Pero justo en 1873, una crisis económica había hundido la ciudad y todo se
había paralizado.
Si la joven gaviota
hubiera ido por su cuenta, posiblemente se hubiera estrellado y se hubiera
visto obligado a volver arrastrándose al hogar familiar, como hijo pródigo ante
su hermano mayor. Pero para su fortuna había escogido muy bien a su compañero
de viaje.
La astucia del
armiño les permitió no sólo sobrevivir, sino mantener en bastante buen estado
el capital del que disponían. De ese modo, cuando, en la década de los ochenta,
la construcción volvió a ponerse en marcha, la empresa de construcción
Hagebak&Associated se convirtió en uno de los pilares de la construcción de
una nueva y floreciente Chicago.
Johnatan contaba en
aquel entonces 36 años. Estaba casado con una armiña de ascendente sueco que
había trabajado como criada y que le había dado un hijo, al que llamó Charles
en honor de su socio.
Durante tres años,
la empresa funcionó bien y los Lindstörm pudieron vivir con holgura.
El desastre para la
familia Lindstörm ocurrió el año 1888, tras una noche de borrachera de los dos nuevos
ricos, Johnatan volvió a bromear con su socio acerca de la soltería de éste.

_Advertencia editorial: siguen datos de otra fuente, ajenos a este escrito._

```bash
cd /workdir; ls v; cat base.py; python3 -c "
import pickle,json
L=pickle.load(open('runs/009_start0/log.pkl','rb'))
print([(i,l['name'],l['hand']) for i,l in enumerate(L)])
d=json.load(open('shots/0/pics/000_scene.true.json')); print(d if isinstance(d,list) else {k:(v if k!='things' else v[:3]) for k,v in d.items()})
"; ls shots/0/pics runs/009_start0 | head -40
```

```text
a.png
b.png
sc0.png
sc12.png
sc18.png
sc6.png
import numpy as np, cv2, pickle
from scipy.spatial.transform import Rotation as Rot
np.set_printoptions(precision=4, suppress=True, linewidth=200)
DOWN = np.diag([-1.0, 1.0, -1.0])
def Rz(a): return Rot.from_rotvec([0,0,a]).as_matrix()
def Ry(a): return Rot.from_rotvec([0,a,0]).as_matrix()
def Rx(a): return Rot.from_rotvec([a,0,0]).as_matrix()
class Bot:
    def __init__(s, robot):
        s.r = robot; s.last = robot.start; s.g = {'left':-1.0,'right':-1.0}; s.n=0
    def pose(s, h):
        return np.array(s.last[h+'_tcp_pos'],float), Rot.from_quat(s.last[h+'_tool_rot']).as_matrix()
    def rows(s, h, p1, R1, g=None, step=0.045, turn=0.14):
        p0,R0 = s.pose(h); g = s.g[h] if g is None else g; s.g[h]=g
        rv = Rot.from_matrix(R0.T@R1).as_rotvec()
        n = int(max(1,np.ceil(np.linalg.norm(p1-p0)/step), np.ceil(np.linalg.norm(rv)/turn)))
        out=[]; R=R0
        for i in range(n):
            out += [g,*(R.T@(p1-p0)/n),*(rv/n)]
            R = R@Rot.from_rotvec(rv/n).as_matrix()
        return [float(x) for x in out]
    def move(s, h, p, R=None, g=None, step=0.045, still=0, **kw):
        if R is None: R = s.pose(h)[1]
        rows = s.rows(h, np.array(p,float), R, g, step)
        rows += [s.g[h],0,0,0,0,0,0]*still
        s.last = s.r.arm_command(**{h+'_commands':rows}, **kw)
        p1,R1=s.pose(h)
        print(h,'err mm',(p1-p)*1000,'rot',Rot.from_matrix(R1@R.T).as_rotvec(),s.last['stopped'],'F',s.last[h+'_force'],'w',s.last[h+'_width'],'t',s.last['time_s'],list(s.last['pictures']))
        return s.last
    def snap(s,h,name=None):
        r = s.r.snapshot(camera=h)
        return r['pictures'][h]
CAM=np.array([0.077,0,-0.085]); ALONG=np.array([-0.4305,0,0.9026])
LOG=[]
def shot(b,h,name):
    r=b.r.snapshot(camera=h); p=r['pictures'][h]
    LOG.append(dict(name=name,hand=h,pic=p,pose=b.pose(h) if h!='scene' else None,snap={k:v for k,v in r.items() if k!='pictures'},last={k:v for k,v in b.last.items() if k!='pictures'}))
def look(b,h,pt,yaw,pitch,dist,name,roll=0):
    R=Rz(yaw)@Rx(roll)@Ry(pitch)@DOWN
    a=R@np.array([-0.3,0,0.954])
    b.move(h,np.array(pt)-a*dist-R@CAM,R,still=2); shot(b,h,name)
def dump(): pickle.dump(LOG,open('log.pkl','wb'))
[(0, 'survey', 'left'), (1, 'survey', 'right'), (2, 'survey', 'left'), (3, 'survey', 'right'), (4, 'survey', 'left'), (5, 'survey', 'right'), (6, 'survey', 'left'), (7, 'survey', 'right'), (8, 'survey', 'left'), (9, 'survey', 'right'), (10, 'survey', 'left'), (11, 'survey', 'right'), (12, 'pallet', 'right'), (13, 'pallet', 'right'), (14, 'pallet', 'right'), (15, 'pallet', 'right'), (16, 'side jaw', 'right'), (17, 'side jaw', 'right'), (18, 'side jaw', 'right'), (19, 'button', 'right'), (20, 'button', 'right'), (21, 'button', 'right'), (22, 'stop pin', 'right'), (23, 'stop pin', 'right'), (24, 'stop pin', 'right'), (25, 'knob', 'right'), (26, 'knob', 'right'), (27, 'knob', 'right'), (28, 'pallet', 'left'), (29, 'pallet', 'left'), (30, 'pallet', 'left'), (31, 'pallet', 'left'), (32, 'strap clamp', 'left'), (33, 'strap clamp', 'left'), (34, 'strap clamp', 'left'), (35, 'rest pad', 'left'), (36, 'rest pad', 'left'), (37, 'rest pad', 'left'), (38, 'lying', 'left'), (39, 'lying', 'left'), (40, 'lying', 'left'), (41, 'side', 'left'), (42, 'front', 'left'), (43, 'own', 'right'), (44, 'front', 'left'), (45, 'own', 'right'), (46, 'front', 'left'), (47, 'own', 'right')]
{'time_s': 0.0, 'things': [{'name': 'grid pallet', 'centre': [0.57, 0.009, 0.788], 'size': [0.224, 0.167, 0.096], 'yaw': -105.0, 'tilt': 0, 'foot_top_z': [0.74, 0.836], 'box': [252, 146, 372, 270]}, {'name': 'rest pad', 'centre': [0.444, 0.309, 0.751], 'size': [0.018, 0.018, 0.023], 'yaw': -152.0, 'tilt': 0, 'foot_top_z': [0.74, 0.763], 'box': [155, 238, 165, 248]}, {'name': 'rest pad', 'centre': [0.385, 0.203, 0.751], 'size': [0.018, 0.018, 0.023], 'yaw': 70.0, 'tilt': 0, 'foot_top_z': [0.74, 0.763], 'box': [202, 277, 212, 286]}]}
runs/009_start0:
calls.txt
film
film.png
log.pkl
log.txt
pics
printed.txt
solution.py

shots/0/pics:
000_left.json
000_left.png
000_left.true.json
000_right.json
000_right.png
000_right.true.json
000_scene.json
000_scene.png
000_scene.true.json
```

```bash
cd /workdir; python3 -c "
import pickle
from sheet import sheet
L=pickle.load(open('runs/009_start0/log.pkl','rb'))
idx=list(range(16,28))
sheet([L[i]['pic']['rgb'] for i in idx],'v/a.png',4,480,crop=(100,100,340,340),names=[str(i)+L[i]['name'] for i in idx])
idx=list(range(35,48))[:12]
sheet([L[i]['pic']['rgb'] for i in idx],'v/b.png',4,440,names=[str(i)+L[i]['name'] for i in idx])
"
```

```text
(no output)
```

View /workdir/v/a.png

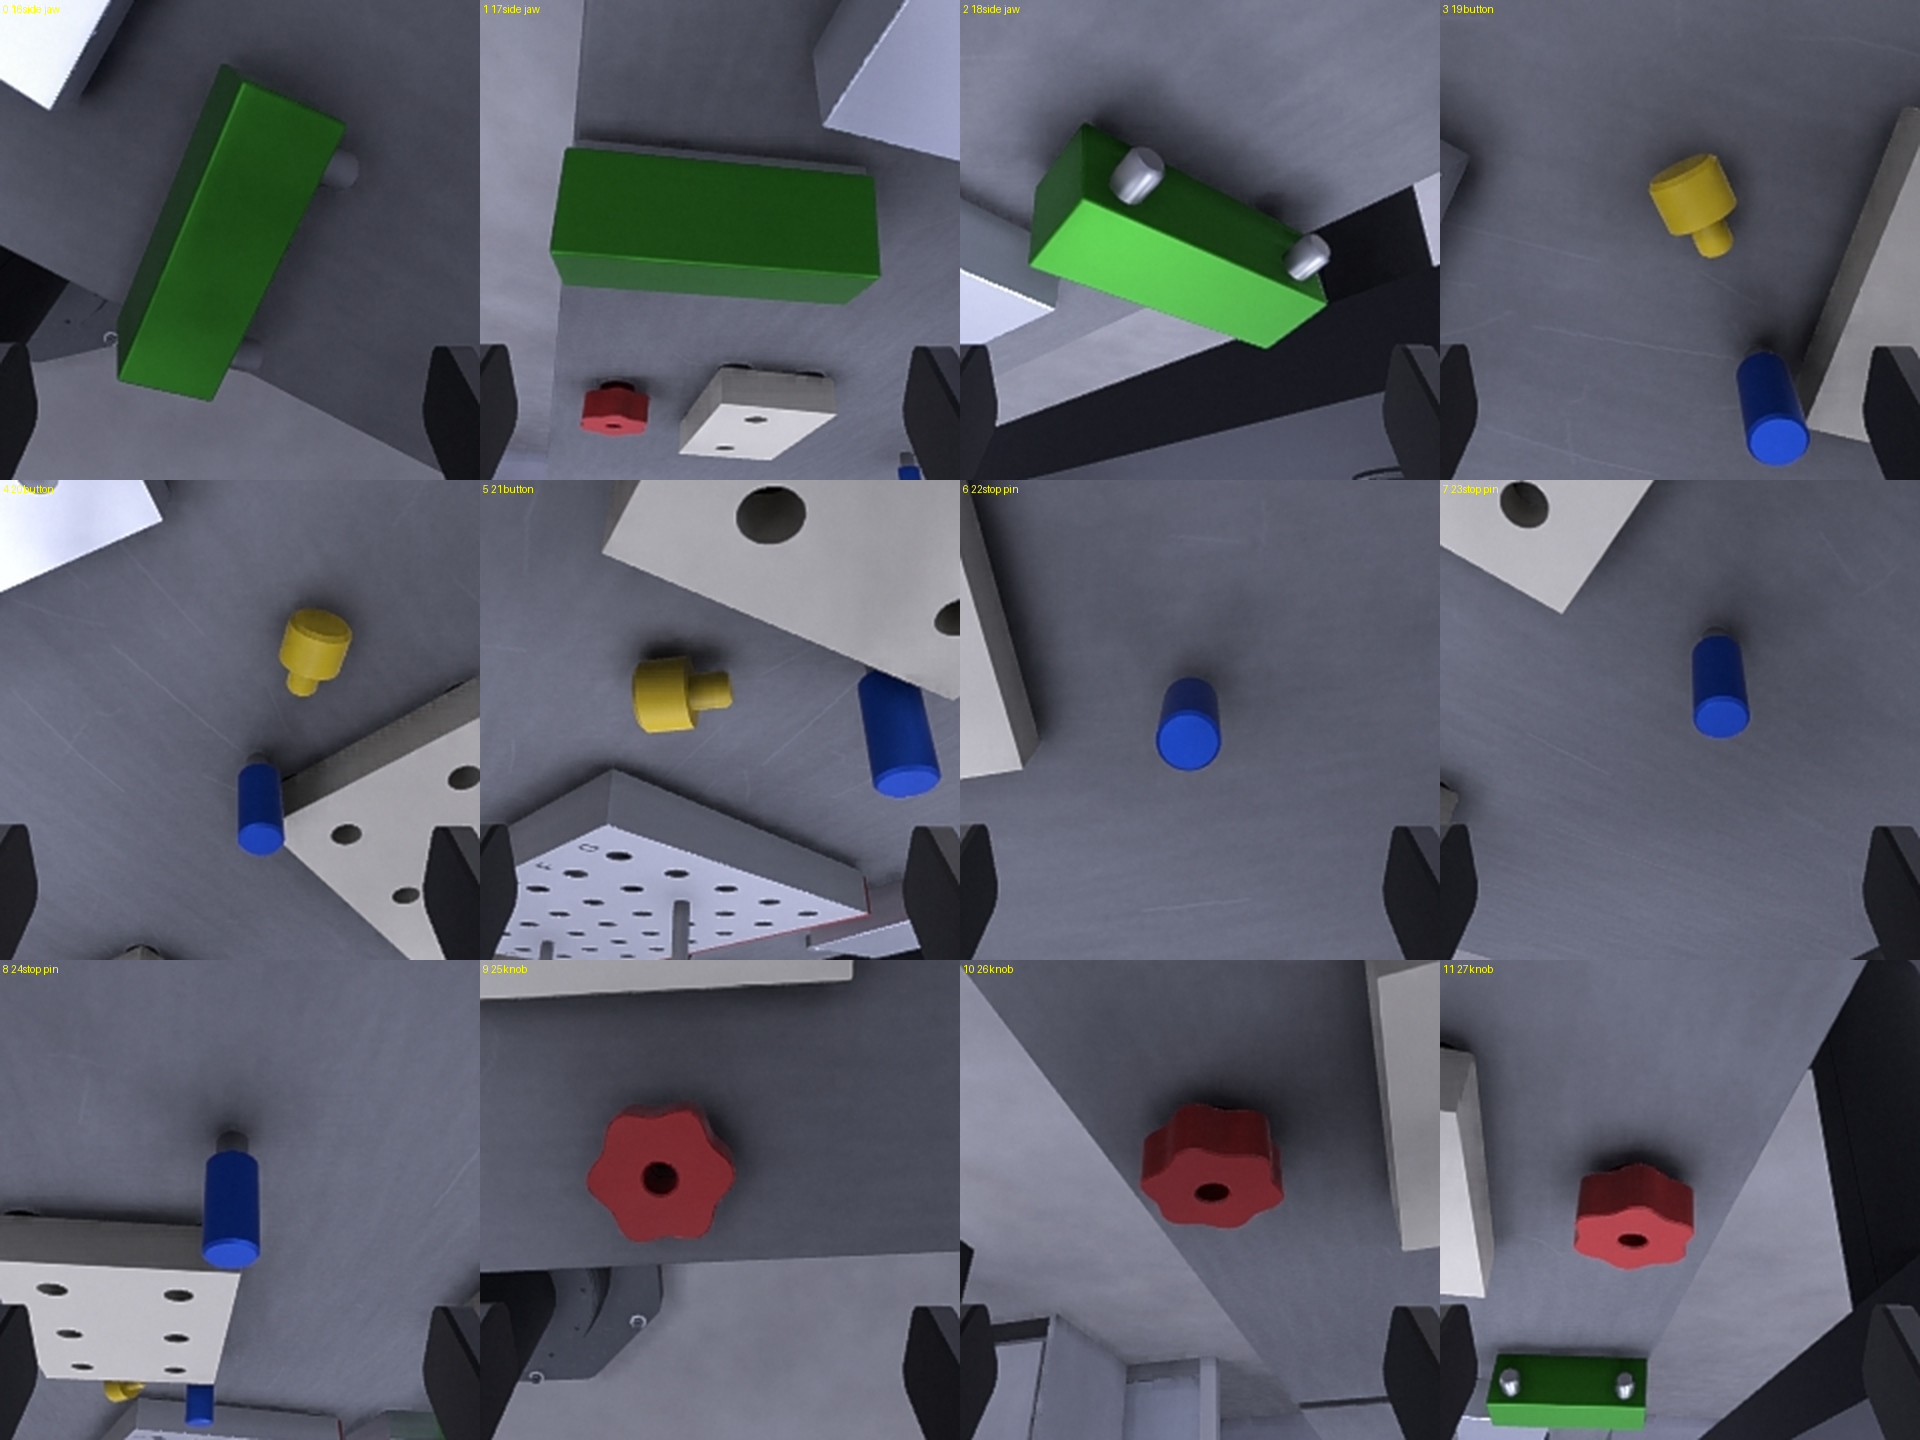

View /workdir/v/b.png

Llevaba diez años haciéndole aquel tipo de bromas.
Charles no lo
soportó más, y en lugar de confesar sus sentimientos, directamente besó al
hombre al que llevaba toda una década amando en silencio.
Aquel fue el fin de
la sociedad. Charles se quedó con la empresa, con el capital, con las acciones
y el beneficio. Johnatan se llevó aquello que consideraba justo, en concepto de
beneficios ganados gracias a su esfuerzo. Charles no se opuso.
No tenía ninguna
duda de que, con su visión de negocios y aquel capital podría haber construido
un nuevo imperio, capaz de rivalizar con el de Hagebak. Pero Johnatan no
contaba con el azar, y a sus 34 años sufrió la rotura de un aneurisma cerebral,
que le dejó en coma durante tres meses antes de llevárselo. Tres largos meses
que bastaron para acabar con el capital amasado en aquellos años.
Dejaba atrás una
mujer que llevaba muchos años sin trabajar, sin experiencia ni formación, y un
hijo de 4 años.
Charles nunca se
sintió culpable de lo ocurrido, pero por amor a la memoria de Johnatan, caridad
y respeto a su antiguo socio les dejó una pensión a ambos. Por celos hacia la
mujer de su socio, que había tenido las atenciones que él hubiera deseado, la
pensión era bastante más ajustada de lo que hubiera podido permitirse.
Ella, mujer un
tanto simple, nunca vio aquella pensión de otra forma que una bendición, de un
acto generoso del antiguo socio de su marido.
Charlie Lindstörm
creció, pues, a la sombra de un padre idealizado por su madre. Que había
cruzado el charco con apenas unas monedas en el bolsillo y había construido un
imperio de la nada con sus propias manos. Un hombre lleno de aspiraciones y de
sueños, que les había sido arrebatado demasiado pronto.
La pensión de
Hagebak les permitió vivir, pero poco más. El pequeño siempre vestía ropas
humildes y mil veces remendadas, estudió en un colegio público con libros
prestados y aceptó cada pequeño trabajo que pudo para poder ayudar a su madre,
pronto enferma de gota y condenada a una silla de ruedas, a llegar a final de
mes. Mientras tanto, la enorme casona familiar comenzaba a perder criados, las
habitaciones a cerrarse y el polvo a acumularse en antigüedades que el joven no
consideraba valiosas y la anciana anclas para una memoria que se le escapaba.
Con dieciséis años,
Charles Linderstörm se presentó en la empresa de construcción Hagebak para
pedir trabajo, tras dos meses de insistencia de su madre. El joven, asustadizo
y acostumbrado a ambientes humildes, no presentó su apellido inmediatamente, y
fue recibido por uno de los capataces, que en seguida lo rechazó por tener un
cuerpo delgaducho y débil.
Sin el ardor que
había tenido su padre, ni aquella confianza en sí mismo, no intentó insistir.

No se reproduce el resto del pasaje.